Соображалка заработала на полную, и судя по выдоху Агафона, такие карьерные возможности весьма впечатлили пастуха.
– Как вам Одесса?
– Хто? – осторожно поинтересовался Агафон, уставившись на меня незамутнённым взглядом.
– Не кто, а где! Город такой, у самого Чорново моря! Портовый, тёплый. Вот в порт ещё могу помочь.
– Агась! – закивал старик, – Ето значит, одним работка в городе, а другим – землица оставшаяся? Так оно и ладно!
– А ето, – спохватился он, – с обедами при школе? Ну… и школа тож, штоб ребятишек питать, и грамоте, опять же, не лишнее…

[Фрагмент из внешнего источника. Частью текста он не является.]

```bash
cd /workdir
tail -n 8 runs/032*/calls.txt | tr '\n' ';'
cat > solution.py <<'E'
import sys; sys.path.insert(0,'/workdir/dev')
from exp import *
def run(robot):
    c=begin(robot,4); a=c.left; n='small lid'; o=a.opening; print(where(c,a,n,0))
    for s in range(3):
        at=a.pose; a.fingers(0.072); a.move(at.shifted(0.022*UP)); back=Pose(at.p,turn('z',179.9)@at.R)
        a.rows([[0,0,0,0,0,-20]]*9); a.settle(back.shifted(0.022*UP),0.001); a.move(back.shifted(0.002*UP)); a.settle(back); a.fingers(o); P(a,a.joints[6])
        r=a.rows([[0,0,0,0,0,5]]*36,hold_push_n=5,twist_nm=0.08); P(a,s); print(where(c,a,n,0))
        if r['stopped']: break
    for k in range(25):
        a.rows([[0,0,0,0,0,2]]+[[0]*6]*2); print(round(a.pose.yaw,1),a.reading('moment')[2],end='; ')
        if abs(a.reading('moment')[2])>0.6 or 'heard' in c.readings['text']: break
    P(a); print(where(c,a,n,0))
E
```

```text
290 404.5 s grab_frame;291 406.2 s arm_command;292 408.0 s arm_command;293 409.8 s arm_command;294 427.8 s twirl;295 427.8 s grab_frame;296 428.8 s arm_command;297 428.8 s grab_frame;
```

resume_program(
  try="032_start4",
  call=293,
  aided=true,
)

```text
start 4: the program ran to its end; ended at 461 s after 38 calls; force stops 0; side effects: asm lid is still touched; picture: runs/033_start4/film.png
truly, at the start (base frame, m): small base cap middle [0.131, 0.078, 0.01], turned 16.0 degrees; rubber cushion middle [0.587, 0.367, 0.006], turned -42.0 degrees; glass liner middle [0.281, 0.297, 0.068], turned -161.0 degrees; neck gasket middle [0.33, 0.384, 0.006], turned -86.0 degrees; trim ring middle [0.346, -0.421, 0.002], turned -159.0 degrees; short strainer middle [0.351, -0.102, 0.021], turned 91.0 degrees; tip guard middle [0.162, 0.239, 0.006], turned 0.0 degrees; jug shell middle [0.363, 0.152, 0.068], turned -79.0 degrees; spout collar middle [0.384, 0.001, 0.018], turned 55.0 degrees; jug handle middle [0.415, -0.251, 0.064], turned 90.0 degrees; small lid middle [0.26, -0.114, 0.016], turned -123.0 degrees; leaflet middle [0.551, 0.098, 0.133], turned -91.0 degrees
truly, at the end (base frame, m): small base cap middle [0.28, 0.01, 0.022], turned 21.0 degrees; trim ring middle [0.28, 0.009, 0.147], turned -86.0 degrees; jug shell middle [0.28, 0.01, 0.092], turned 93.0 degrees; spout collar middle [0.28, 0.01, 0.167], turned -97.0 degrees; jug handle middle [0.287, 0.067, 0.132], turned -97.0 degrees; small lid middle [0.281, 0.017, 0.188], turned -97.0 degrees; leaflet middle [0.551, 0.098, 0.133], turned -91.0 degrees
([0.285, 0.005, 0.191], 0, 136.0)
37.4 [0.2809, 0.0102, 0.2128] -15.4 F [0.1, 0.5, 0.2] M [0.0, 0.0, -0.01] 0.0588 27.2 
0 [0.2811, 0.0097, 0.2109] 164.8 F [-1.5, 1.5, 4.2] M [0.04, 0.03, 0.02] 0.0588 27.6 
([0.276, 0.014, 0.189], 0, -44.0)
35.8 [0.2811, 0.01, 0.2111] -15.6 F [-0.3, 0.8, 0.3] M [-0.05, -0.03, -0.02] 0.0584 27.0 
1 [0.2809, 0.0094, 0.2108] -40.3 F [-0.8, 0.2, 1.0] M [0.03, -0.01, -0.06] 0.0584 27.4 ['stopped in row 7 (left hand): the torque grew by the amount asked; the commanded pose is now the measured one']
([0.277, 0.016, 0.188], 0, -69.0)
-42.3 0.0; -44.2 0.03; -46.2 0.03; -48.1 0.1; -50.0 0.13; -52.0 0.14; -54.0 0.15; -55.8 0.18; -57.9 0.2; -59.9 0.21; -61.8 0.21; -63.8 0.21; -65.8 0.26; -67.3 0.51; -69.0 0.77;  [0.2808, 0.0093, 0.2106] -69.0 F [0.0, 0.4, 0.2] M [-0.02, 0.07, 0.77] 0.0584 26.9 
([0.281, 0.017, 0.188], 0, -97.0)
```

Вытянув шею, он с тревогой вглядывался в моё лицо.
– Останется.
– Благодетель! – прослезился старый пастух, норовя припасть к руке.
– Санитаром, ишь ты! – со вкусом проговорил Агафон, выйдя со двора и щупая разбухший узелок, в который сердобольная горнишная насовала всяково. Даже и хлеб ситный есть, а?! Не сильно даже и заветренный! Небось и староста таким не побрезгует, а токмо спасибочки скажет, тока дай!
– Это ж кому такой карьер светит? – задумался он, – При больничке, да небось – доедать за болезными можно? Да-а… Одново киселя небось хучь объешься! И каши досыта. А всево-то – говна за болезными выгребать.
Рассуждая этак, он брёл потихонечку в сторону ночлежки. Переночует севодня, а завтрева и восвояси, а уж дома он обскажет всё как есть! Да… и сверх тово чутка!
«– Небось теперя не будут попрекать куском хлеба, да приживалом звать, хе-хе… Вспомнили о старике, ну да он теперь важнющий будет, а не как раньше. Как же, пробился к Егору Кузьмичу, и тово – добился! В город, да на такие работы уговорил, штоб помог устроиться, а?! А всё почему? Потому шта подход и уважение к каждому нужон!
Поехал бы старостёнок, так небось шишь ему, потому как забижал Егора по малолетству! А ён, Агафон, всёй-таки первый учитель, и уши зазря не драл! Ишь, в люди как высоко выбился…
Это ж теперя я сторожем при школе, – размечался он, – шти кажный день хлебать буду. Так вот кулаком по столу стукну, и скажу, што Егор Кузьмич велел миня как первово учителя свово особливо кормить! А?! При школе-то! При ребятишках-то веселей будет. И жалованье, ети ево!
Три рубля в месяц, да при казённом жилье и харчах, это же, это… деньжищи!»
Агафон снял картуз, утерев мигом вспотевшее лицо, и пошёл по городу Москве важно и чинно, как полагается чилавеку состоятельному и с положением в обчестве.